Google is going to send a few of its AR glasses to the outside world to get better testing feedback. Its announcement was carefully calibrated to forestall cheap jokes about a new generation of “Google Glassholes.” Apparently the Google AR team is carefully reading Bruceb News, because Google is adopting my suggestions about how to avoid a damaging privacy debate about AR glasses.

I don’t know for sure that they’re reading my articles. Let’s adopt it as a working theory for now, okay?

Some background.

A few weeks ago I described serious privacy issues if AR glasses continuously photograph your surroundings and record every conversation and track your location. That kind of comprehensive information gathering is critical to the core functioning of AR glasses.

We might be willing to accept the loss of the last vestiges of personal privacy in exchange for convenience, excitement, and improvements in our quality of life. But the pushback about privacy may cause a consumer revolt and collapse the AR market before it ever develops.

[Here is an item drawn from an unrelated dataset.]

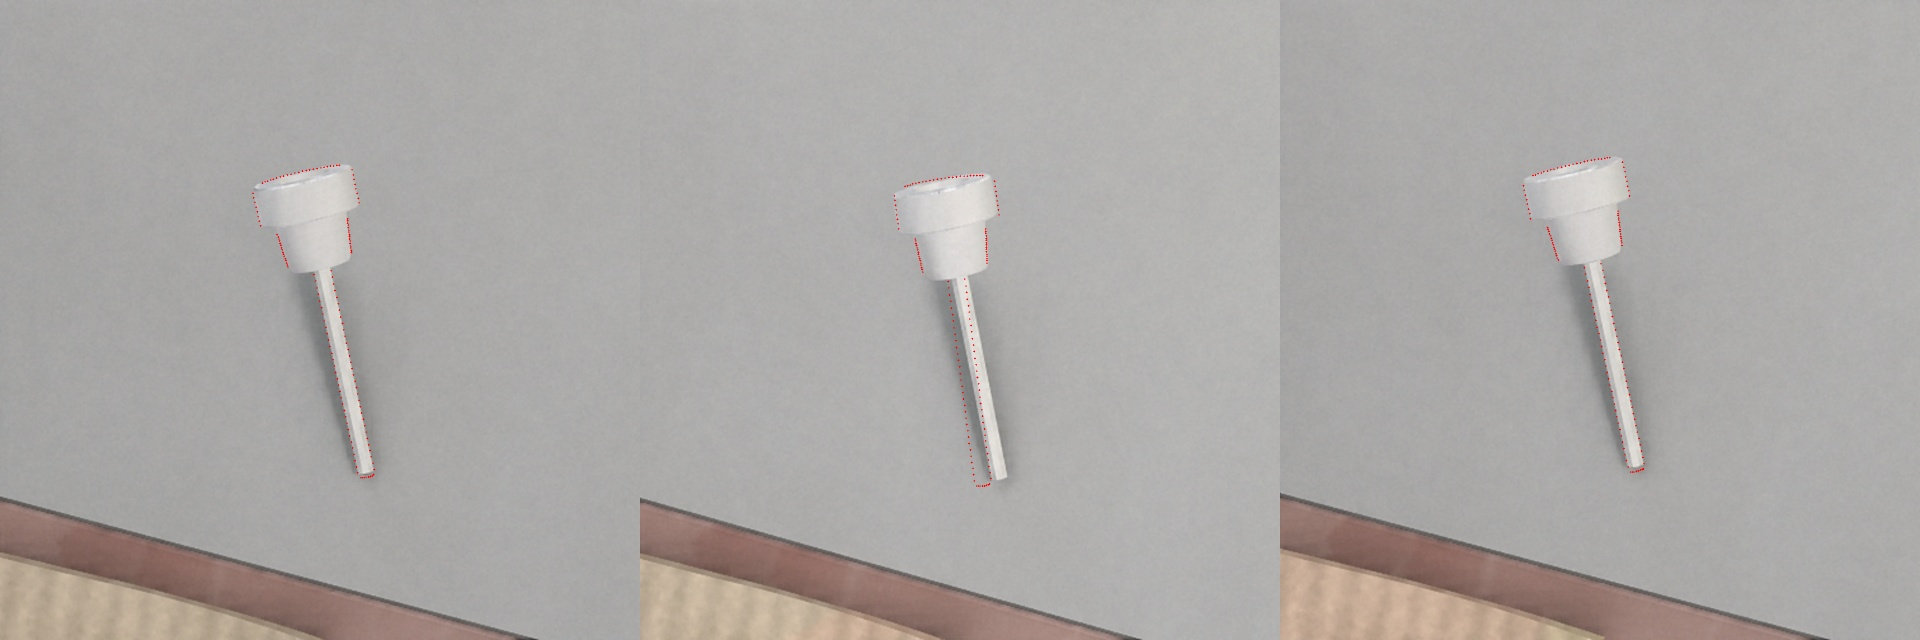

We already know how that can happen. The first generation of Google Glass failed in part because of consumer complaints about lack of privacy: the glasses could take pictures without obvious gestures like holding up a phone.

The next generation of AR glasses will be taking pictures continuously and invisibly. That’s even easier to criticize.

So I proposed regulation to overcome privacy objections by preventing tech companies from keeping any photos/video/audio from AR glasses at all, period. It was just a thought experiment. We’ll never get lawmakers to agree on something like that, and that’s okay because it would have wild unexpected consequences.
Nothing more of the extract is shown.